Do I Choose to be Stressed?

A friend of mine, a stay-at-home mother who is married to an engineer who is likely earning over $200k a year, has told me to stop making choices that make me so stressed. I should go to a mindfulness class, she says, as this helped her resolve the majority of her own anxieties. They aren’t rich by any means for this area, but they do have a small condo that the husband’s parents purchased and they are renting the unit from them. I agree with her that I put myself in stressful situations and even when I don’t I have a tendency to stress about every little thing, but it’s hard to have a conversation with her about the stress I feel about money and the ability to live a comfortable life.
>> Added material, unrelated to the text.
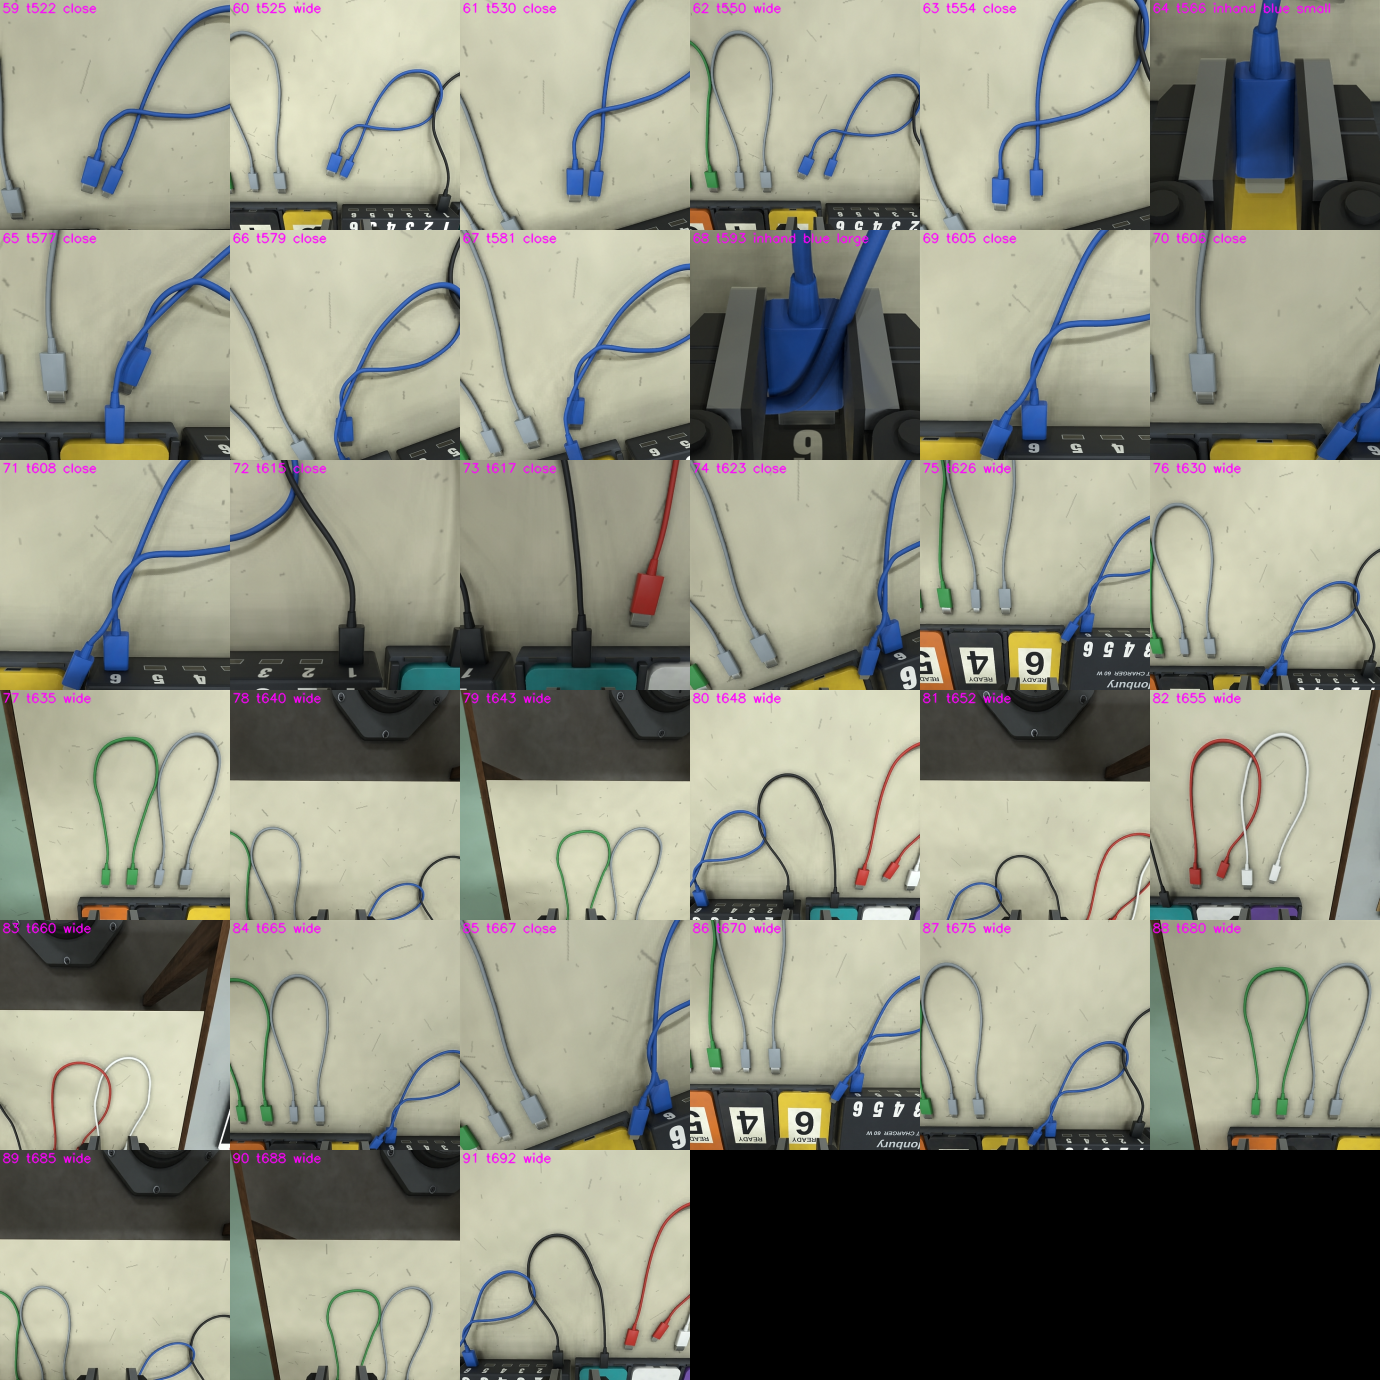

I hear my mother’s voice, someone who doesn’t really want to understand money or retirement savings, but who just assumes it will all work out. And maybe it will for her. And maybe it will for me. But maybe not.

In the case of my life, I just don’t see it all magically working out. I have to make it work. And,  yes, that is stressful. I am literally making the choice between jobs that will pay over $150k and jobs that would pay $60k — and the crazy thing is it’s easier to get hired in the former right now. Those well-paid jobs come with a heaping dose of responsibility and the corresponding stress.

Here I am, one month from turning 32, and — this is the year I’ll get married and when I want to try to have children. I know having children will be challenging due to my health issues, and I also know that stress can contribute to infertility and miscarriages. I need to focus on being healthy and stress-free right now, but that’s hard to do when I am staring down these startup jobs that I’ll always feel under-qualified for and incapable of any sustained success. And just logistically these companies don’t have paid leave for maternity or anything, so I’d basically have to quit when I have a kid, if I have a kid. Which really sucks since I’m currently the breadwinner (well, at least prior to getting the axe!) I don’t know how I can make this work. It works FINE now – living in a one bedroom apartment and being ok with having to move if our rent goes up too much… but I can’t do this with kids. I mean, people DO do this with kids. But if I’m stressed now… then I can’t imagine how I’d feel then. And I don’t want to be a stressed out mother around my future children.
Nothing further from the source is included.